- Title: "the Shaykh of the Shafi'i scholars."

Personal life
- Born: 577 AH (1181/1182 CE)
- Died: 1245 (aged 63–64)
- Main interest(s): Tafsir Hadith Shafi'i Fiqh
- Notable work: Introduction to the Science of Hadith

Religious life
- Religion: Islam
- Denomination: Sunni
- Jurisprudence: Shafi'i
- Creed: Ash'ari

Muslim leader
- Influenced by Al-Shafi'i Abu al-Hasan al-Ash'ari Ibn Asakir Ibn Dihya al-Kalby;
- Influenced Ibn Khallikan;

= Ibn al-Salah =

13th-century Kurdish Islamic scholar

Abū ‘Amr ‘Uthmān ibn ‘Abd il-Raḥmān Ṣalāḥ al-Dīn al-Kurdī al-Shahrazūrī (أبو عمر عثمان بن عبد الرحمن صلاح الدين الكرديّ الشهرزوريّ) (c. 1181 CE/577 AH – 1245/643), commonly known as Ibn al-Ṣalāḥ, was a Kurdish Shafi'i hadith specialist and the author of the seminal Introduction to the Science of Hadith. He was born in the village of Sharazoor in Suleymaniyyah, raised in Mosul, and lived in Damascus where he died.

==Early life==

===Birth===
Ibn al-Ṣalāḥ was born in the year 1181 CE/577 AH in Sharazoor.

===Education===
He first studied fiqh with his father in Sharazoor, located in the south-eastern part of what is currently referred to as Iraqi Kurdistan. He then occupied himself in Mosul for an unknown period of time, studying under a number of local religious scholars. He studied in a number of cities, including: Baghdad, Hamedan, Naysabur, Merv, Aleppo, Damascus and Harran.

Ibn Khallikan said that he had heard that Ibn al-Ṣalāḥ had repeatedly read al-Muhathab, one of the primary texts of the Shafi'i Madh'hab, "before his mustache had grown." He read Sahih al-Bukhari upon two of his teachers, al-Mayyad ibn Muhammad al-Tusi and Mansur ibn 'Abd al-Mun'im al-Furawi, as well as Al-Sunan al-Kubra, by al-Bayhaqi, upon the latter.

==Scholarly career==

al-Dhahabi described Ibn al-Ṣalāh as "the shaikh of the Shafi'i scholars."

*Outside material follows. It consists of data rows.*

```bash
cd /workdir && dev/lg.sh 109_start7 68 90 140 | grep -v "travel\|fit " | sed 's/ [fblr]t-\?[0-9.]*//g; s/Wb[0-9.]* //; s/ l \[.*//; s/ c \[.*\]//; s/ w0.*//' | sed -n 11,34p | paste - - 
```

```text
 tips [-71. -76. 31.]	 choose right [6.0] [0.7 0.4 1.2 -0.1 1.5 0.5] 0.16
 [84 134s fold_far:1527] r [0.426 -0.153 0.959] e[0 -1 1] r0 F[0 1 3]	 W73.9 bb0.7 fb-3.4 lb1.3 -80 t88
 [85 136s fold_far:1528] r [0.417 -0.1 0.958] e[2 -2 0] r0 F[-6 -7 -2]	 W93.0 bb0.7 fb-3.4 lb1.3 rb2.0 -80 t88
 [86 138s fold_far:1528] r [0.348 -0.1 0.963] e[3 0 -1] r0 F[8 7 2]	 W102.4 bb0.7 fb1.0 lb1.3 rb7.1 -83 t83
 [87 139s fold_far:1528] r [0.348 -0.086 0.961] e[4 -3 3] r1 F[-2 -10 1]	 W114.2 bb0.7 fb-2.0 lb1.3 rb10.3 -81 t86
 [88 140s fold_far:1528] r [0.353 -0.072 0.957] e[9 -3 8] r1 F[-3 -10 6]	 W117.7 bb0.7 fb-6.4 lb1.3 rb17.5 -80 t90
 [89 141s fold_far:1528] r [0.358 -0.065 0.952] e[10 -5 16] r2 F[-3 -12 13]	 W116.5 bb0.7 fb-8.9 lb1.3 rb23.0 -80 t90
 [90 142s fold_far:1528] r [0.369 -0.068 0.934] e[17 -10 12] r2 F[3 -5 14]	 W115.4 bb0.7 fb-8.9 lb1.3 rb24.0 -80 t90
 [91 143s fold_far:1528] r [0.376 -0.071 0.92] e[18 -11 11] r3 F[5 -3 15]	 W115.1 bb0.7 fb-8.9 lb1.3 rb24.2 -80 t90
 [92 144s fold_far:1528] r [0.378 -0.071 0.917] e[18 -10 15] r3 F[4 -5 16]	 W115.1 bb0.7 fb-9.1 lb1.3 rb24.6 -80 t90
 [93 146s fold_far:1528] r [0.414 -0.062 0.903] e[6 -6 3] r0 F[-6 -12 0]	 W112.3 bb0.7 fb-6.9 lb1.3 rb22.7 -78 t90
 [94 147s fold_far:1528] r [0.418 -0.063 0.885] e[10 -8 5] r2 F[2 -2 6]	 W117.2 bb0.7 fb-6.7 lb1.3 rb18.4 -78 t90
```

===Scholastic specialization===
While Ibn al-Ṣalāḥ was most recognized for his contribution to the field of hadith, he was well-grounded in a variety of disciplines. Ibn Khallikan described him as being from amongst the exemplary scholars of Quranic exegesis, hadith and jurisprudence, participating in a number of religious disciplines and producing sound religious verdicts. Al-Fasi described him as being "a master in both jurisprudence and hadith, and other than that." He was also described by al-Dhahabi as "strong in the Arabic Language" and as "the shaikh of the Shafi'i scholars." Ibn al-Hajib described Ibn al-Salah as being broad in his knowledge of both primary issues (al-usul) and peripheral (al-furu`).

===Positions===
Ibn al-Ṣalāḥ held several positions throughout his life, primarily in the field of education. He taught at the Salahiyyah School in Jerusalem, and then, following the destruction of its city walls, moved to Damascus and taught at the Rawahiyyah School for some time following its inception. Following the foundation of Dar al-Hadith Ashrafiyyah, he became its shaikh and was the first to teach and give verdicts there in the year 530 AH. It was here that he dictated his work Introduction to the Science of Hadith to his students. He was then appointed a teacher at the al-Shamiyyah al-Sughara School.

===Students===
Ibn al-Salah had a number of students, some of whom achieved prominence in their own right; from them:

- Ibn Khallikan
- Ibn Razin
- Kamal Ishaq
- Kamal Salar
- Shams al-Din `Abd al-Rahman Nuh al-Maqdisi
- Shihab al-Din Abu Shamah

==Death==
Ibn al-Ṣalāḥ died on Monday, September 18, 1245 CE/643 AH, at the age of 66. His funeral prayer was performed at the congregational mosque of Damascus to a crowd so large it required a second prayer to accommodate. He was buried in the Sufiyyah graveyard, now the location of a hospital, a mosque, and other buildings.

==Theological position==
Ibn al-Salah adhered to the Ash'ari school. In his commentary on al-Ghazali's al-Wasit, Ibn al-Salah maintained that the study of kalam is not individually obligatory (fard 'ayn) for every Muslim. However, he qualified this by stating that if a person's theological doubts cannot be removed except through kalam, then studying it becomes obligatory for that individual.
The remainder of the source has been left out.